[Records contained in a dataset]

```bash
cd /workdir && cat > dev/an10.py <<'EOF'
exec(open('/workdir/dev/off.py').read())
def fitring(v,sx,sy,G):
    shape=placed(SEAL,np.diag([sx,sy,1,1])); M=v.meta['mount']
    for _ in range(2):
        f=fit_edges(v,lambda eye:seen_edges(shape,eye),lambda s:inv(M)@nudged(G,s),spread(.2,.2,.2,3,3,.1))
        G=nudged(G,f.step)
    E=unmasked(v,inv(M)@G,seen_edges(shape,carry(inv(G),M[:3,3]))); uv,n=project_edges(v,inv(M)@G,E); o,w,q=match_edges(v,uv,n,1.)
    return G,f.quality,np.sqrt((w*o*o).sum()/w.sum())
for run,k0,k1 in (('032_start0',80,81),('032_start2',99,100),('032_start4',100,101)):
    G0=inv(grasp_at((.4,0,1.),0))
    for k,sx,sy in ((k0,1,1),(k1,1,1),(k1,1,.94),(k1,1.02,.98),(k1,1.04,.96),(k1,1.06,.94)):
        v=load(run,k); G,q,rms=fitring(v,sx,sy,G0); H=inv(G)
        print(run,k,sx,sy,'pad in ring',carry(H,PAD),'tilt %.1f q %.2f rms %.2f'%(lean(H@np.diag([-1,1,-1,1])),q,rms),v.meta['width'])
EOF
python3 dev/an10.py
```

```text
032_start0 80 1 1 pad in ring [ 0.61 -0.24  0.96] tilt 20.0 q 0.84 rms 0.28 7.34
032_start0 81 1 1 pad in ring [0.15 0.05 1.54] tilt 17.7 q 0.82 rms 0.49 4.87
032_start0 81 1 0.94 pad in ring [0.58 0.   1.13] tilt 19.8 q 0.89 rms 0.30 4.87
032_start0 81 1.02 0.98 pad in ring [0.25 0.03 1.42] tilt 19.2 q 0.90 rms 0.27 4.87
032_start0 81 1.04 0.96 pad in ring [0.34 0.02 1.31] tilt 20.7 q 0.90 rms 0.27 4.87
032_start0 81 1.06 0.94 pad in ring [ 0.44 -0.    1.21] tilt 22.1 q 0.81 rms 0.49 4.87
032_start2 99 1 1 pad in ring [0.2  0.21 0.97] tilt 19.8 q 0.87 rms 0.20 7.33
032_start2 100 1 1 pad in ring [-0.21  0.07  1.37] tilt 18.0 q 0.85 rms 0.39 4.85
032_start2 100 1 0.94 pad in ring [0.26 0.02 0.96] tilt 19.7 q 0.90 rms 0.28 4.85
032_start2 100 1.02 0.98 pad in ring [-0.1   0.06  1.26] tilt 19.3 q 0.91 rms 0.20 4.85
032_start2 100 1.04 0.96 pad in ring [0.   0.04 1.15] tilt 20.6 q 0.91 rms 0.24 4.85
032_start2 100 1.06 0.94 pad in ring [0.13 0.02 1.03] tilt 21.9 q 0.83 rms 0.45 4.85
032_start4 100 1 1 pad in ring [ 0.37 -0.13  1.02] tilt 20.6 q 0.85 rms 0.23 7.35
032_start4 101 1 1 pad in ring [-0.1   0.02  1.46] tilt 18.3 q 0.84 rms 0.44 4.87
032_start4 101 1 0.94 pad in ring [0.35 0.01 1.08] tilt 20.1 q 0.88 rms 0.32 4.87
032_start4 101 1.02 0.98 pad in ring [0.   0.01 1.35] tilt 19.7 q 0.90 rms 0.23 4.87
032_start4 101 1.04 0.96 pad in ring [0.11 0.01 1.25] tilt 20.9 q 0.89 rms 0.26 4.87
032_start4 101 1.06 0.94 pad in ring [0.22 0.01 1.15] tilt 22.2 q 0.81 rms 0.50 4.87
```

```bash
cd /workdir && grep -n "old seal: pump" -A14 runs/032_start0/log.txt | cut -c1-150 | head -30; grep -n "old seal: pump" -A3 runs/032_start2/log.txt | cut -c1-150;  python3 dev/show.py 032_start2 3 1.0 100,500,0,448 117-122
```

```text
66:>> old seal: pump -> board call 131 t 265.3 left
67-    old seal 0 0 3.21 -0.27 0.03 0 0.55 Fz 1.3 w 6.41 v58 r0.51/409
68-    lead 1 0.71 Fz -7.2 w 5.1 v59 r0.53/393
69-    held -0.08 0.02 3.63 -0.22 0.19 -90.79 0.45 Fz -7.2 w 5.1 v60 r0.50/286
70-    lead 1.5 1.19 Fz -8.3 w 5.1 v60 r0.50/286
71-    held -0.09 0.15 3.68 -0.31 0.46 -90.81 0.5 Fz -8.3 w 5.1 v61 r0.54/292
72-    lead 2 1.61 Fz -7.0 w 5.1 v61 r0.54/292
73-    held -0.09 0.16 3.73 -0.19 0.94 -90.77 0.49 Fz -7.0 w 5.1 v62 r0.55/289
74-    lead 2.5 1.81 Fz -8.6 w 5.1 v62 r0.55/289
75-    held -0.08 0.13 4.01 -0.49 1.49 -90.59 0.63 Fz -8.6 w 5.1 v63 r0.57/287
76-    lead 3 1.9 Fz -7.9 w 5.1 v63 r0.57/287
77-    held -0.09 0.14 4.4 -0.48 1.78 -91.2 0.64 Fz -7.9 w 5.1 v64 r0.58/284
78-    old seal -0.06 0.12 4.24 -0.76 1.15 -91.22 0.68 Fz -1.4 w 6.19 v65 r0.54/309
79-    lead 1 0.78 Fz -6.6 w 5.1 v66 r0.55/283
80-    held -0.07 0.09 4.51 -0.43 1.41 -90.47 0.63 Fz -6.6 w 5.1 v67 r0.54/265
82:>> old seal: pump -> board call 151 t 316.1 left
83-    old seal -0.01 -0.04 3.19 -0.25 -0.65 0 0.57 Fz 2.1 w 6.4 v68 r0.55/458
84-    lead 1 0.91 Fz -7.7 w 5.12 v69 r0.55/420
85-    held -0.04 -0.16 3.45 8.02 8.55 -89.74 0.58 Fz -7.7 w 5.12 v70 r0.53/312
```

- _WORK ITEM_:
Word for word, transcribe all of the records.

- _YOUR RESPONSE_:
```bash
cd /workdir && cat > dev/an10.py <<'EOF'
exec(open('/workdir/dev/off.py').read())
def fitring(v,sx,sy,G):
    shape=placed(SEAL,np.diag([sx,sy,1,1])); M=v.meta['mount']
    for _ in range(2):
        f=fit_edges(v,lambda eye:seen_edges(shape,eye),lambda s:inv(M)@nudged(G,s),spread(.2,.2,.2,3,3,.1))
        G=nudged(G,f.step)
    E=unmasked(v,inv(M)@G,seen_edges(shape,carry(inv(G),M[:3,3]))); uv,n=project_edges(v,inv(M)@G,E); o,w,q=match_edges(v,uv,n,1.)
    return G,f.quality,np.sqrt((w*o*o).sum()/w.sum())
for run,k0,k1 in (('032_start0',80,81),('032_start2',99,100),('032_start4',100,101)):
    G0=inv(grasp_at((.4,0,1.),0))
    for k,sx,sy in ((k0,1,1),(k1,1,1),(k1,1,.94),(k1,1.02,.98),(k1,1.04,.96),(k1,1.06,.94)):
        v=load(run,k); G,q,rms=fitring(v,sx,sy,G0); H=inv(G)
        print(run,k,sx,sy,'pad in ring',carry(H,PAD),'tilt %.1f q %.2f rms %.2f'%(lean(H@np.diag([-1,1,-1,1])),q,rms),v.meta['width'])
EOF
python3 dev/an10.py
```

```text
032_start0 80 1 1 pad in ring [ 0.61 -0.24  0.96] tilt 20.0 q 0.84 rms 0.28 7.34
032_start0 81 1 1 pad in ring [0.15 0.05 1.54] tilt 17.7 q 0.82 rms 0.49 4.87
032_start0 81 1 0.94 pad in ring [0.58 0.   1.13] tilt 19.8 q 0.89 rms 0.30 4.87
032_start0 81 1.02 0.98 pad in ring [0.25 0.03 1.42] tilt 19.2 q 0.90 rms 0.27 4.87
032_start0 81 1.04 0.96 pad in ring [0.34 0.02 1.31] tilt 20.7 q 0.90 rms 0.27 4.87
032_start0 81 1.06 0.94 pad in ring [ 0.44 -0.    1.21] tilt 22.1 q 0.81 rms 0.49 4.87
032_start2 99 1 1 pad in ring [0.2  0.21 0.97] tilt 19.8 q 0.87 rms 0.20 7.33
032_start2 100 1 1 pad in ring [-0.21  0.07  1.37] tilt 18.0 q 0.85 rms 0.39 4.85
032_start2 100 1 0.94 pad in ring [0.26 0.02 0.96] tilt 19.7 q 0.90 rms 0.28 4.85
032_start2 100 1.02 0.98 pad in ring [-0.1   0.06  1.26] tilt 19.3 q 0.91 rms 0.20 4.85
032_start2 100 1.04 0.96 pad in ring [0.   0.04 1.15] tilt 20.6 q 0.91 rms 0.24 4.85
032_start2 100 1.06 0.94 pad in ring [0.13 0.02 1.03] tilt 21.9 q 0.83 rms 0.45 4.85
032_start4 100 1 1 pad in ring [ 0.37 -0.13  1.02] tilt 20.6 q 0.85 rms 0.23 7.35
032_start4 101 1 1 pad in ring [-0.1   0.02  1.46] tilt 18.3 q 0.84 rms 0.44 4.87
032_start4 101 1 0.94 pad in ring [0.35 0.01 1.08] tilt 20.1 q 0.88 rms 0.32 4.87
032_start4 101 1.02 0.98 pad in ring [0.   0.01 1.35] tilt 19.7 q 0.90 rms 0.23 4.87
032_start4 101 1.04 0.96 pad in ring [0.11 0.01 1.25] tilt 20.9 q 0.89 rms 0.26 4.87
032_start4 101 1.06 0.94 pad in ring [0.22 0.01 1.15] tilt 22.2 q 0.81 rms 0.50 4.87
```

```bash
cd /workdir && grep -n "old seal: pump" -A14 runs/032_start0/log.txt | cut -c1-150 | head -30; grep -n "old seal: pump" -A3 runs/032_start2/log.txt | cut -c1-150;  python3 dev/show.py 032_start2 3 1.0 100,500,0,448 117-122
```

```text
66:>> old seal: pump -> board call 131 t 265.3 left
67-    old seal 0 0 3.21 -0.27 0.03 0 0.55 Fz 1.3 w 6.41 v58 r0.51/409
68-    lead 1 0.71 Fz -7.2 w 5.1 v59 r0.53/393
69-    held -0.08 0.02 3.63 -0.22 0.19 -90.79 0.45 Fz -7.2 w 5.1 v60 r0.50/286
70-    lead 1.5 1.19 Fz -8.3 w 5.1 v60 r0.50/286
71-    held -0.09 0.15 3.68 -0.31 0.46 -90.81 0.5 Fz -8.3 w 5.1 v61 r0.54/292
72-    lead 2 1.61 Fz -7.0 w 5.1 v61 r0.54/292
73-    held -0.09 0.16 3.73 -0.19 0.94 -90.77 0.49 Fz -7.0 w 5.1 v62 r0.55/289
74-    lead 2.5 1.81 Fz -8.6 w 5.1 v62 r0.55/289
75-    held -0.08 0.13 4.01 -0.49 1.49 -90.59 0.63 Fz -8.6 w 5.1 v63 r0.57/287
76-    lead 3 1.9 Fz -7.9 w 5.1 v63 r0.57/287
77-    held -0.09 0.14 4.4 -0.48 1.78 -91.2 0.64 Fz -7.9 w 5.1 v64 r0.58/284
78-    old seal -0.06 0.12 4.24 -0.76 1.15 -91.22 0.68 Fz -1.4 w 6.19 v65 r0.54/309
79-    lead 1 0.78 Fz -6.6 w 5.1 v66 r0.55/283
80-    held -0.07 0.09 4.51 -0.43 1.41 -90.47 0.63 Fz -6.6 w 5.1 v67 r0.54/265
82:>> old seal: pump -> board call 151 t 316.1 left
83-    old seal -0.01 -0.04 3.19 -0.25 -0.65 0 0.57 Fz 2.1 w 6.4 v68 r0.55/458
84-    lead 1 0.91 Fz -7.7 w 5.12 v69 r0.55/420
85-    held -0.04 -0.16 3.45 8.02 8.55 -89.74 0.58 Fz -7.7 w 5.12 v70 r0.53/312
```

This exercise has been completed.